Saluda a la Yambretta: un scooter con base Lambretta y motor de Yamaha RD350 que se pone a 200 km/h

La Lambretta es uno de los scooter italianos más épicos de todos los tiempos. Marcaron un antes… Y un después también. Tanto que a día de hoy son considerados una auténtica joya de coleccionistas, y quienes atesoran uno no se quedan con los brazos quietos, pues son auténticos moldes para esculpir.

Por ejemplo, uno de los últimos inventos Frankestein con la Lambretta es la Amphi-Scooter… O hay quienes hace poco le metieron una bomba atómica como motor capaz de superar a la mismísima Aprilia RS 250. La de hoy tampoco se queda corta, y te damos un dato para confirmar: casi se pone a 200 km/h.

El motor dos tiempos de la RD350 da 60 CV

En su día fue una moto barata y fácil de fabricar. No tenía mucho misterio. Con el tiempo se han revalorizado y convertido en lo que hoy vemos. Y es que en la mayoría de modelos modificados, de su propulsor original no queda nada… La joya de hoy además de tener una emotiva historia detrás, monta el corazón de una Yamaha RD350. De hecho, hace no mucho vimos una aquí en Motorpasión.

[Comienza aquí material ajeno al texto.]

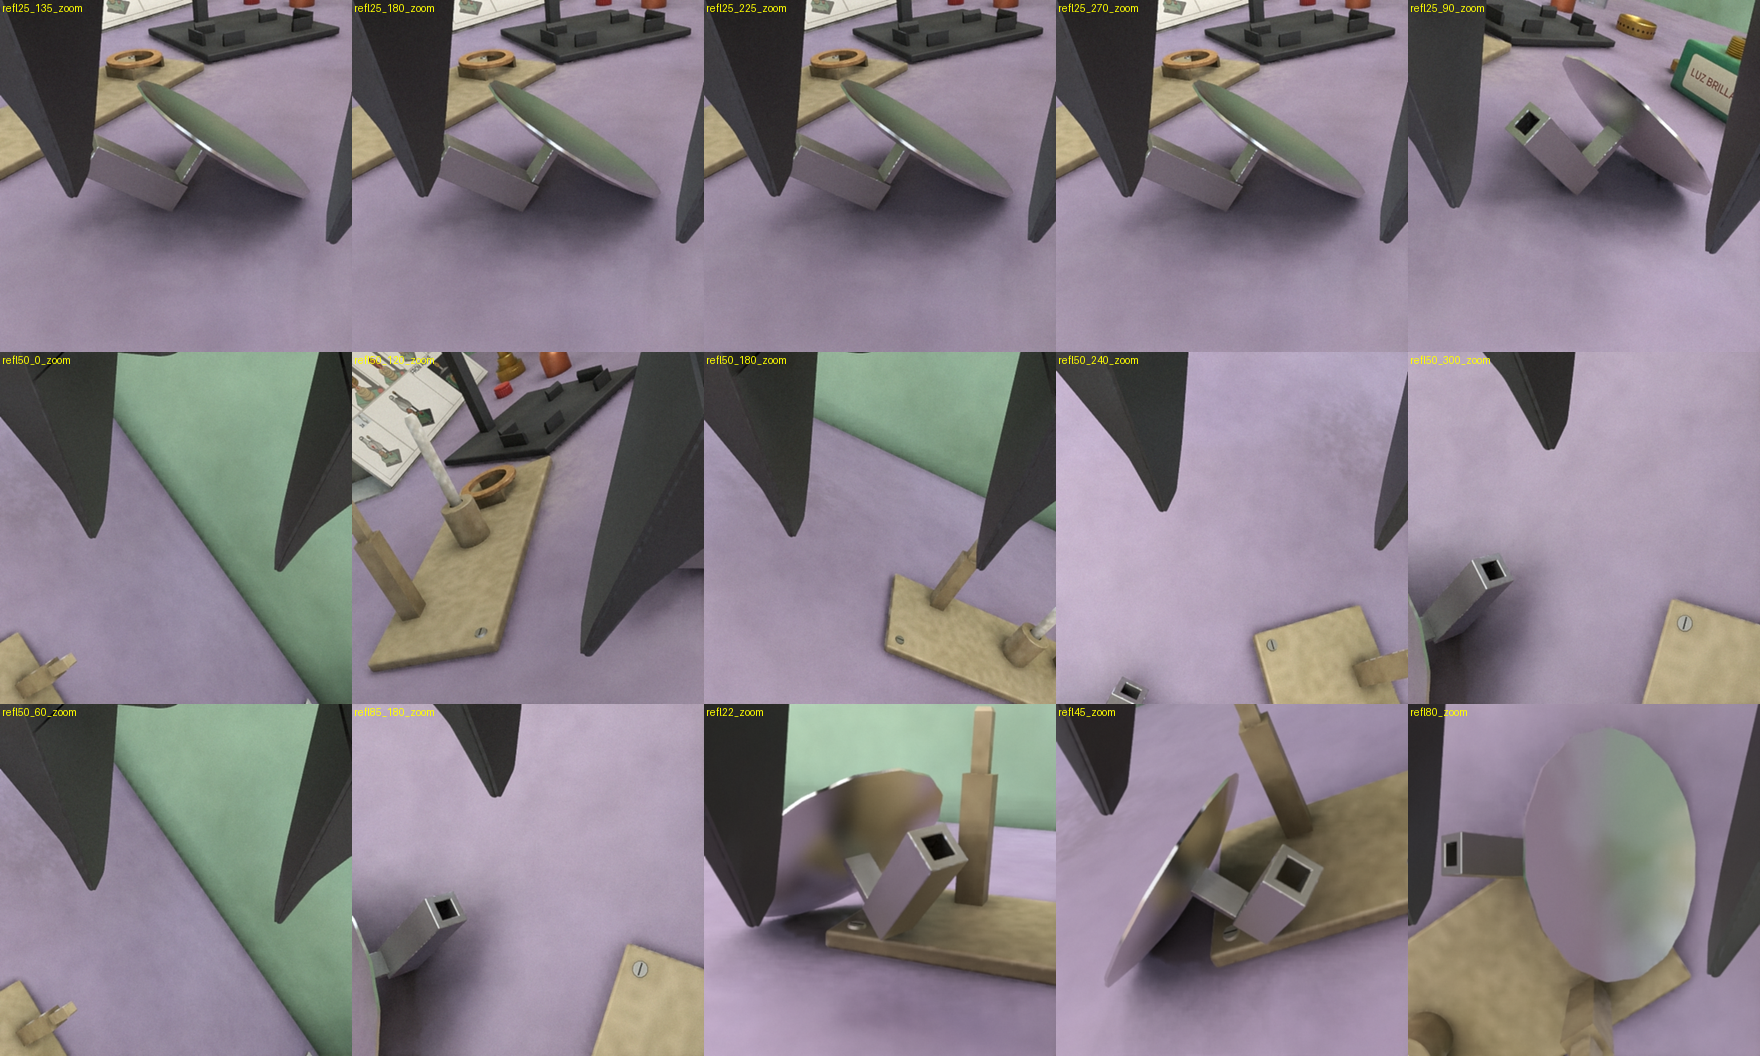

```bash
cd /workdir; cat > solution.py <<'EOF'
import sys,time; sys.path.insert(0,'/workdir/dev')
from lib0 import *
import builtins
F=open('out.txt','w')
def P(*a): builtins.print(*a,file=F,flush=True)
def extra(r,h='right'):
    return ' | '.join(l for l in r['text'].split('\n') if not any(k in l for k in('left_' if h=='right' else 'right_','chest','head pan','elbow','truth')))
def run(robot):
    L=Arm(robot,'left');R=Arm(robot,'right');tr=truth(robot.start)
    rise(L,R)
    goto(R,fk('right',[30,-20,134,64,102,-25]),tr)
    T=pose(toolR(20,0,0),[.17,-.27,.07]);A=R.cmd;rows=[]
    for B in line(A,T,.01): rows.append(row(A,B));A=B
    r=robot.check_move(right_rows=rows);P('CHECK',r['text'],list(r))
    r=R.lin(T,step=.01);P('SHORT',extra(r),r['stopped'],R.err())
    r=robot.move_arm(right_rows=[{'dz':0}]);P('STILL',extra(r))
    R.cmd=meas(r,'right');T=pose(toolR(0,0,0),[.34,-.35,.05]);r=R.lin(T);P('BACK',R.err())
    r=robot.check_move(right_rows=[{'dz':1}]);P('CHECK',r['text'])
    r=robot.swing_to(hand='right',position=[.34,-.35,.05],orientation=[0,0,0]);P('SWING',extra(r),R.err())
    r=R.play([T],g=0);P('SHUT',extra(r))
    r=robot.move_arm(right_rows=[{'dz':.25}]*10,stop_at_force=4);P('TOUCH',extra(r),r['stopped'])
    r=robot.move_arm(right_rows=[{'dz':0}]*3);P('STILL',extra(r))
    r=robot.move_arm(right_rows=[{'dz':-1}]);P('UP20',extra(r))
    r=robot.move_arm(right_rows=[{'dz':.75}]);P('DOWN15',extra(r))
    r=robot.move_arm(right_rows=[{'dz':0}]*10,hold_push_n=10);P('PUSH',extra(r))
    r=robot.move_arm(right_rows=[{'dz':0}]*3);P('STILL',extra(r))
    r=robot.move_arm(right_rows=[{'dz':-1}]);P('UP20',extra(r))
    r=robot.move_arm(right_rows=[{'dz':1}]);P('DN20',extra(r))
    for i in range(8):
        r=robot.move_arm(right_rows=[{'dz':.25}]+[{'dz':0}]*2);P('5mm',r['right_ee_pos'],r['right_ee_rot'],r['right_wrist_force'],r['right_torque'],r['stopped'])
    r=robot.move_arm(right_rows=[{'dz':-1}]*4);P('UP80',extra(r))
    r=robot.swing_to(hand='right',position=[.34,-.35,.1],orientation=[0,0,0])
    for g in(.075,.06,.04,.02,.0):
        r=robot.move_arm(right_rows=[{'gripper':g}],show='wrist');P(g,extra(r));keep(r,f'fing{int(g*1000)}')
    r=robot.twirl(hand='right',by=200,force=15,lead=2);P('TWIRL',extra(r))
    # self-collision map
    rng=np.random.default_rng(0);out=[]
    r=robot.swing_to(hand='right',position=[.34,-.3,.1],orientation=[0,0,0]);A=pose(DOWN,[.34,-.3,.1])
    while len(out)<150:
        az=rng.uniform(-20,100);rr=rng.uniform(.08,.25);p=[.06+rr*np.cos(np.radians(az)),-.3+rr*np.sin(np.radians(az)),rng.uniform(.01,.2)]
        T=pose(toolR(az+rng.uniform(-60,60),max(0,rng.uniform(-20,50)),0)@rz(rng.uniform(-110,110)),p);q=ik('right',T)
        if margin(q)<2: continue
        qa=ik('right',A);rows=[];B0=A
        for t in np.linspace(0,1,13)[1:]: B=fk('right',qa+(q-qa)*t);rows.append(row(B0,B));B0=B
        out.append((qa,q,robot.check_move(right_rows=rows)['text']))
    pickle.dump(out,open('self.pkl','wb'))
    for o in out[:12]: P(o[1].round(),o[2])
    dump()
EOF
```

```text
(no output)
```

La RD350 es otra de las joyas old-school. Una moto cuya edición definitiva llegó en 1983 con un motor que daba 60 CV, encendido electrónico, sistema de válvulas electrónicas… Parte de su conjunto derivava de la 500 cc del mundial de motociclismo. Ahora imagínate a una Lambretta bombeando gasolina cosa mala, con ese olor a dos tiempos y a casi 200 km/h. ¡La han llamado la Yambretta! Mira cómo rezumba:

Es la idea que tuvo Jed Thompson para honrar a su hermano, que falleció hace tres años. Le dejó algo de dinero en la herencia… Y Jed solo quería recordar a su hermano para siempre, que también era amante de las motos y las Lambretta. Así que construyó algo “en su memoria que lo mantuviera vivo de alguna manera”.

Así que compró una Lambretta Jet 200 de la que solo quedaban los restos… El chasis y la carrocería. Suficiente, no necesitaba más, porque Garry Hancock “The Wizard” (el mago) se la personalizó hasta los topes, literalmente. Los escapes son también artesanos... Y canalizan muy bien el ronroneo del dos tiempos.

De hecho, para esta moto Frankestein la moto utiliza el chasis original en la parte delantera y el bastidor de la Yamaha RD350 en la trasera. El asiento tampoco es original, sino el de una GP125 que el protagonista tenía por el garaje.

También le adaptaron unas tomas de aire bajo la carrocería que incluso parecen de serie. La subieron al banco de potencia y daba 60 CV, y la llegaron a poner a 130 millas, lo que son unos 209 km/h.